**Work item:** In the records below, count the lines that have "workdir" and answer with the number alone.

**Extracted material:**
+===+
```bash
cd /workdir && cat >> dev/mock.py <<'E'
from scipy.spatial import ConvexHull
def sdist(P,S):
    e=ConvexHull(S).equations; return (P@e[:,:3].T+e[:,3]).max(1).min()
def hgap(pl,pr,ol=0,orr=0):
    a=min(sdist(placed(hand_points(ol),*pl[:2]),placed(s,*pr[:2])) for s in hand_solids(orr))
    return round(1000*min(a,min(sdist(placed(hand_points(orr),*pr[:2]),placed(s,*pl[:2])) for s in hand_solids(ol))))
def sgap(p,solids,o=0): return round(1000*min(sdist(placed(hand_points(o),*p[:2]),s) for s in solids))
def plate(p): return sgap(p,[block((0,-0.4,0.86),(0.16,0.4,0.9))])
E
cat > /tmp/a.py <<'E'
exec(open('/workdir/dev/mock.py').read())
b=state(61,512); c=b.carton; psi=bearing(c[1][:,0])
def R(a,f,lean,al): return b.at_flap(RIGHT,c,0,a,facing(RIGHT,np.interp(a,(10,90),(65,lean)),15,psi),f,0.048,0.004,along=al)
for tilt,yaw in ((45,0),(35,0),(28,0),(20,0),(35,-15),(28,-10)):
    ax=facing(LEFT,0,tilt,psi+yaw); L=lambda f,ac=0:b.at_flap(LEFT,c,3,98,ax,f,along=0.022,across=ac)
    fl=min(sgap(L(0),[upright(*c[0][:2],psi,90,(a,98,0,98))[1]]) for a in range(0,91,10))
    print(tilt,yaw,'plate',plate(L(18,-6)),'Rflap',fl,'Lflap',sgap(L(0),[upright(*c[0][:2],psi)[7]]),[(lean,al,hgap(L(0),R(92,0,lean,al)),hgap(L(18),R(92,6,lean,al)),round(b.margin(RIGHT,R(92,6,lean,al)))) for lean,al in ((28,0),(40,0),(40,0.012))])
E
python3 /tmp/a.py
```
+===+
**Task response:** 2